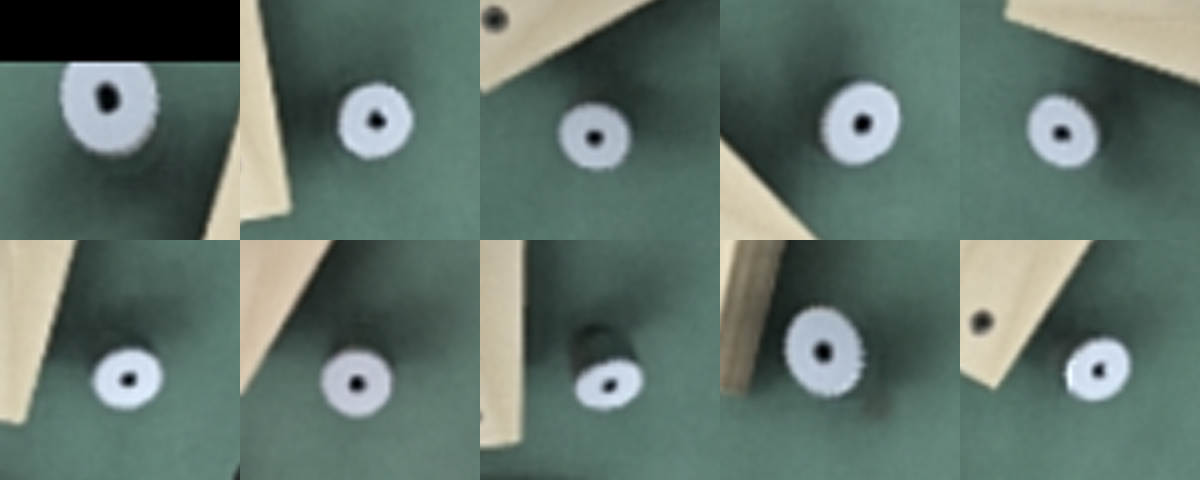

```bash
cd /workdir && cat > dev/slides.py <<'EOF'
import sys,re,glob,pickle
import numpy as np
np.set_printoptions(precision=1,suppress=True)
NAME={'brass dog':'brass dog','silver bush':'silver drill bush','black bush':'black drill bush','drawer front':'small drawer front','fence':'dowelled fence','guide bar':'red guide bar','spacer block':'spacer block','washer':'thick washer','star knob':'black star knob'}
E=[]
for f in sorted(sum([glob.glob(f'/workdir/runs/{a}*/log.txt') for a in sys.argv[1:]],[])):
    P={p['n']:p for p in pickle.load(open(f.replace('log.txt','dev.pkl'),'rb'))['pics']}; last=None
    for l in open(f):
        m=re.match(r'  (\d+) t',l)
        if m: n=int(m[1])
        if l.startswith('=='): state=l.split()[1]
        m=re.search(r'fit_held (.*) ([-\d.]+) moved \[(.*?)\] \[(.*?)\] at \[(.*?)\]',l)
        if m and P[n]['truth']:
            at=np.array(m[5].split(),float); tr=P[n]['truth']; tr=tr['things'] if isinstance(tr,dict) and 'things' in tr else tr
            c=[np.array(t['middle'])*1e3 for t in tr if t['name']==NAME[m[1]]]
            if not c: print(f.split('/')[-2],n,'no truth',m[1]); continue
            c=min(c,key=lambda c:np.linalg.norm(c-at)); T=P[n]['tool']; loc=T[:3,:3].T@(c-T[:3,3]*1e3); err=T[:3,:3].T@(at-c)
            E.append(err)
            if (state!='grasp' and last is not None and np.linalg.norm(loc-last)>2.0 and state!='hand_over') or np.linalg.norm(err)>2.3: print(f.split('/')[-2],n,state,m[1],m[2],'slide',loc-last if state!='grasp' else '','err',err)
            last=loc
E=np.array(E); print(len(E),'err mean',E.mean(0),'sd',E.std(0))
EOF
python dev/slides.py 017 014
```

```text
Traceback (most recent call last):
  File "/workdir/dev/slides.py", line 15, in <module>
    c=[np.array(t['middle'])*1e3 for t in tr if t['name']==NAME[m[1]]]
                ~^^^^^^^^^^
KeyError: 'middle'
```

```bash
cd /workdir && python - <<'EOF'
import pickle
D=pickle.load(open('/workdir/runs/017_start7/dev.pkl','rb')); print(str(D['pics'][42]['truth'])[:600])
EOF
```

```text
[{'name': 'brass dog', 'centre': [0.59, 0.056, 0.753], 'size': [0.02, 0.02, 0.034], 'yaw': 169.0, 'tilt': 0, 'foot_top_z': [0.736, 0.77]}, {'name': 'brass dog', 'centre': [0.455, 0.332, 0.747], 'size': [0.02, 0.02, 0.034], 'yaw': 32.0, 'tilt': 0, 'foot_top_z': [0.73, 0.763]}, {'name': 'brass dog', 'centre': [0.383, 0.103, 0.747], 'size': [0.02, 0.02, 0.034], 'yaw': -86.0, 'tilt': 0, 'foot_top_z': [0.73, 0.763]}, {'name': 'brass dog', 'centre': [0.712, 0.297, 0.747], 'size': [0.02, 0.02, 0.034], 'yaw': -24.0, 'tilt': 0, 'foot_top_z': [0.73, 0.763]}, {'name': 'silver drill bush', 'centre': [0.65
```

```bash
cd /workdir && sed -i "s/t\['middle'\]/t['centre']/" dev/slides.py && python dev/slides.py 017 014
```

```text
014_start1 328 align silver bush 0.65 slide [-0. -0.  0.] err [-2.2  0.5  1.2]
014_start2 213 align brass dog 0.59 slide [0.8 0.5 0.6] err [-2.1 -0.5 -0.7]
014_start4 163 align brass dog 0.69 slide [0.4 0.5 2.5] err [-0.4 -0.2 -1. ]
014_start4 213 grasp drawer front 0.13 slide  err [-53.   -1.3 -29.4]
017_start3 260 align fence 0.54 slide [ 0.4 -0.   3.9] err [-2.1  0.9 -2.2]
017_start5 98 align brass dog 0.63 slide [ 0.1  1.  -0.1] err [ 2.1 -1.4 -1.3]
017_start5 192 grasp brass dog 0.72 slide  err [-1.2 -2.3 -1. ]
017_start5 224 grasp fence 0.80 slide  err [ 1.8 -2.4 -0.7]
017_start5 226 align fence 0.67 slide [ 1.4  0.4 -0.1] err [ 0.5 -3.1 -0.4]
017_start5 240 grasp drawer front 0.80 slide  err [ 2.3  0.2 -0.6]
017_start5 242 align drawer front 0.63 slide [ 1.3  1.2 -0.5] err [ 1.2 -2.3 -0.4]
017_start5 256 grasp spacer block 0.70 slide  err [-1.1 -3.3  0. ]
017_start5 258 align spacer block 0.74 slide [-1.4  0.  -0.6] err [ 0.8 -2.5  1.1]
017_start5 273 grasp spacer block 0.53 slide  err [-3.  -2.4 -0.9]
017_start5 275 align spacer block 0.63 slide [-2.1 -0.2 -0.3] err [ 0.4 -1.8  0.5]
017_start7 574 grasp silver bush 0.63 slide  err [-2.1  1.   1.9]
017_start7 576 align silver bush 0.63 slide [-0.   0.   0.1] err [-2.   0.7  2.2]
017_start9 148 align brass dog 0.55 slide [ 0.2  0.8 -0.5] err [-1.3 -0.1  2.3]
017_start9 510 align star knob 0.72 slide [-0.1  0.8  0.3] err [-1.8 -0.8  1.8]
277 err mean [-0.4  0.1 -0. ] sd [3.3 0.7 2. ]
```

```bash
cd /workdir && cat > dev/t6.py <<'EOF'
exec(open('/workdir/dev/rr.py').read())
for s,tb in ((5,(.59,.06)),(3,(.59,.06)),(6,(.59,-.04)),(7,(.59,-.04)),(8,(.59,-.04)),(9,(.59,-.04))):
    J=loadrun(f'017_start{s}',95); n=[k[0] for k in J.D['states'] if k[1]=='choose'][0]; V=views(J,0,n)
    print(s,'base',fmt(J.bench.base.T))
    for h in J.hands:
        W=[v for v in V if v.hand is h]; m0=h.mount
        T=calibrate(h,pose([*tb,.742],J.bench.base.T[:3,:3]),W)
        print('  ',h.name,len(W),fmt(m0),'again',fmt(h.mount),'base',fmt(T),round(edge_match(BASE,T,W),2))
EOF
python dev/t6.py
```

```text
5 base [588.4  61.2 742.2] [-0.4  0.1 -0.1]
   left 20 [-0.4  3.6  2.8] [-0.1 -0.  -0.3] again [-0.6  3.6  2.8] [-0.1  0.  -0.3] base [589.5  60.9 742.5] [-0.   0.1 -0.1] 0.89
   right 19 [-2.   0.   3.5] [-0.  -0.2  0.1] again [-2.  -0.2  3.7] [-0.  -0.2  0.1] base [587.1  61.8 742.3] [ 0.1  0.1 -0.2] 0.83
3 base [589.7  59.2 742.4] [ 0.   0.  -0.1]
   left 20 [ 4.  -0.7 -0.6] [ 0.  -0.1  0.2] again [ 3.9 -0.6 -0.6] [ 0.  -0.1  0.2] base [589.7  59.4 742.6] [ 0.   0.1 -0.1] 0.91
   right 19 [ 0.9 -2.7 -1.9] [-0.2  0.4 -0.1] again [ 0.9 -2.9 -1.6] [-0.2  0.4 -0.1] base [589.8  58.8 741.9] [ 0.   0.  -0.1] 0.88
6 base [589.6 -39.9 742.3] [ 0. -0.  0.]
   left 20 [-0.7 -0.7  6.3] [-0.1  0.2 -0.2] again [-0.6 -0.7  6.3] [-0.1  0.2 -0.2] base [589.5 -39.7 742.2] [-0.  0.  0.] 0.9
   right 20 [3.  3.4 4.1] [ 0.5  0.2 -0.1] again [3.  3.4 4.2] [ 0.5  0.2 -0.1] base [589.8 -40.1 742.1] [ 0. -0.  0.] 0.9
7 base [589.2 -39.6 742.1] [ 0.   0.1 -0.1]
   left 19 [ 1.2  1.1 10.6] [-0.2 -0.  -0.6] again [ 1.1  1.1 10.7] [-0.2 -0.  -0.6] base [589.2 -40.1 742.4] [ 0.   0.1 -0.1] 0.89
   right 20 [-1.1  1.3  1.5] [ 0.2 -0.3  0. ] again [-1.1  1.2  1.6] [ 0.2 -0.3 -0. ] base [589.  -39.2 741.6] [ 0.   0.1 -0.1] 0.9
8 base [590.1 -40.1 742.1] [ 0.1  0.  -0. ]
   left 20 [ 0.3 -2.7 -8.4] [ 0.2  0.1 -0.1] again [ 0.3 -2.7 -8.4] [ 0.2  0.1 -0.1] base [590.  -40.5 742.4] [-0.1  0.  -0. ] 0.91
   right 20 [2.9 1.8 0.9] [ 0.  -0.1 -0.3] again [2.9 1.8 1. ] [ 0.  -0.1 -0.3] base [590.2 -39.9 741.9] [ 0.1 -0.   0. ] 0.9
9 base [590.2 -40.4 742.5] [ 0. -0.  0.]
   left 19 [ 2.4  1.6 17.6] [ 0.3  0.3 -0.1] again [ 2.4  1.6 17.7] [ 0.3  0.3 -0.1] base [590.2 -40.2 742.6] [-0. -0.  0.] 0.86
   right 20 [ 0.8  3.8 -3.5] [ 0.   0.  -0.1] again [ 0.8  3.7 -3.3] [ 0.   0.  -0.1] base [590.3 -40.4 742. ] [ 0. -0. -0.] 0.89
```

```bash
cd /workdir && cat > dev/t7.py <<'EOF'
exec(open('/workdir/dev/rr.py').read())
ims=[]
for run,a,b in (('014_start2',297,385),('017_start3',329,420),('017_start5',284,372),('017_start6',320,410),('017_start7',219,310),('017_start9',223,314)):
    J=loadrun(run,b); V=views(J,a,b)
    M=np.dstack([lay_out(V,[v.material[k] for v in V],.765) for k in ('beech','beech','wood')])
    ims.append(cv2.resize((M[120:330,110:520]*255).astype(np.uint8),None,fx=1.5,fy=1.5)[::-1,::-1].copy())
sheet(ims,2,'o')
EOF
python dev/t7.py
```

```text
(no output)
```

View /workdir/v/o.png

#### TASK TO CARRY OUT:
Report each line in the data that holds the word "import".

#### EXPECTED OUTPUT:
import sys,re,glob,pickle
import numpy as np
import pickle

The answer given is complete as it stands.